From: Robert A. Christy

Editor/Publisher, ‘The Intelligent Trader’

http://www.intelligent-trader.com

http://www.christyinvestments.com

 

Date: August 9, 2009

 

The Numbers

 

The numbers continued to strengthen this week and the Offense remains on the field across the board. The only sector on Defense is the telephone sector. As you can see below, risk continues to rise. The next few weeks will be interesting with Congress heading home to face the music about healthcare. I don’t expect much in the way of fireworks between now and Labor Day.  

 

Index Bullish Percent

 

BP NYSE

Xs @ 78%

OFFENSE

BP OTC

Xs @ 70%

DEFENSE

BP S&P500

Xs @ 80%

OFFENSE

 

Sector Bullish Percent

 

Consumer Discretionary

Xs @ 80%

Consumer Staples

Xs @ 74%

Energy

Xs @ 60%

Finance

Xs @ 86%

Healthcare

Xs @ 80%

Info Tech

Xs @ 86%

Industrials

Xs @ 80%

Materials

Xs @ 84%

Telecom

Os @ 50%

Utilities

Xs @ 66%

 

When Will the Party End?

 

The S&P 500 has spiked 15% plus higher over the past four weeks.
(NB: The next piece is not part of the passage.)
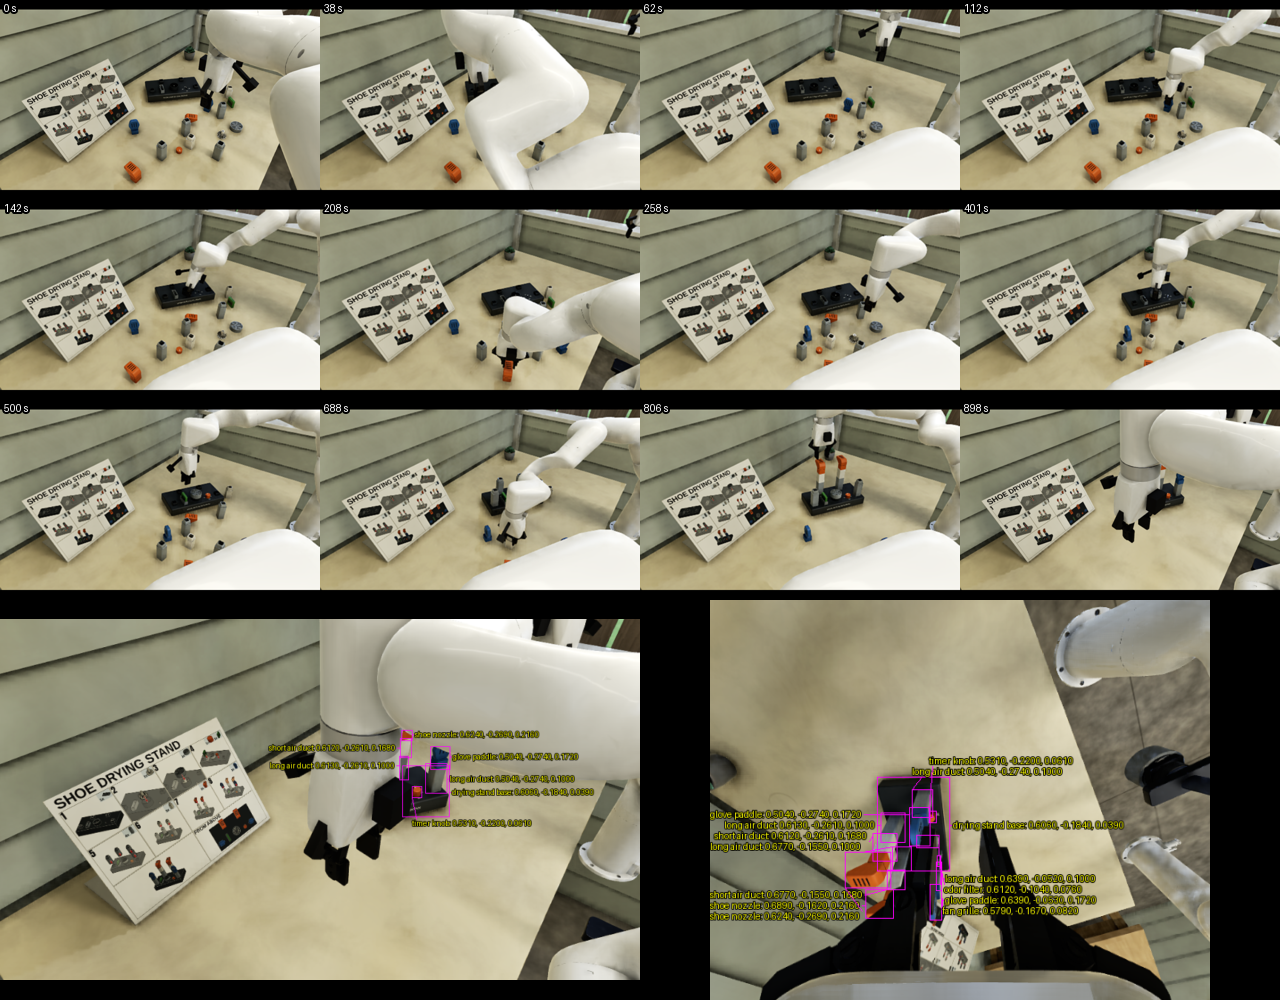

There is nothing like a strong move to get people onto the bandwagon. Small investors are running head first into the market in fear of missing the next big move.

 

The numbers above readily show that stocks are overbought and due for a respite. Some of our indicators are suggesting that the recession may be over. This does not suggest in any way that a strong recovery is afoot. But one thing is clear, we won’t know if this is the bottom for the economy for at least another quarter or two.

 

Earnings are coming in better than expected. This is due to (1) analysts completely under estimating the companies they cover, (2) and due to the cost cutting measures of companies desperate to get the garbage off their books. The bottom line here is that if you beat the estimates, stock prices go up.

 

Another item fueling this move is that the mutual fund lemmings are flush with cash and need to put the cash into the market. This was evident earlier in the spring and it is happening as I write. One note here – mutual fund types don’t buy things by looking at the charts. They buy stuff that is fundamentally sound because they have to. Their prospectus tells them how much cash they are allowed to hold. All the rest has to be invested. They will buy until they have spent all the cash that they have on hand.

 

What about the history books?

 

History suggests that there is more to the upside. Last week, a market buy signal was generated when the Dow Jones Industrial Average rose 10% over its 200 day moving average. Since 1921, this mark has been touched 18 times out of a possible 21. (Source: Bloomberg)

 

Adding more fuel to the fire is the fact that after a 15% or more quarterly gain (which we saw in Q2), the S&P 500 has been higher 12 months out a number of times. Since 1929, it’s been 11 out of 15 times and since 1942 the S&P 500 is 8 for 8.

 

The next obvious question is --- how much longer and how much higher?

 

As for the proverbial water glass – half full or half empty, I’m a guy who sees the glass half empty. But, I want to know where the water went. My skepticism, which is healthy, has served me well over the past 27 years. 

 

The typical investor is the most pessimistic at market bottoms and most optimistic at the top. The talking heads are right now euphoric and the talk of a “melt-up” is now making its way into the lexicon. You read that right – I said a market melt-up. I don’t make this stuff up. 

 

The skeptic in me thinks that that the 45% move in the S&P 500 since the March bottom is a little much and that a correction is in the offing. I’ll let my indicators do the talking and when they signal Defense, I am running for cover. Until then, I am moving up my stops and am perfectly happy to let the portfolio run another 10-15% or so.

 

Specifically:

 

  1. I am going to roll up the put options that we have on Google to a higher strike price.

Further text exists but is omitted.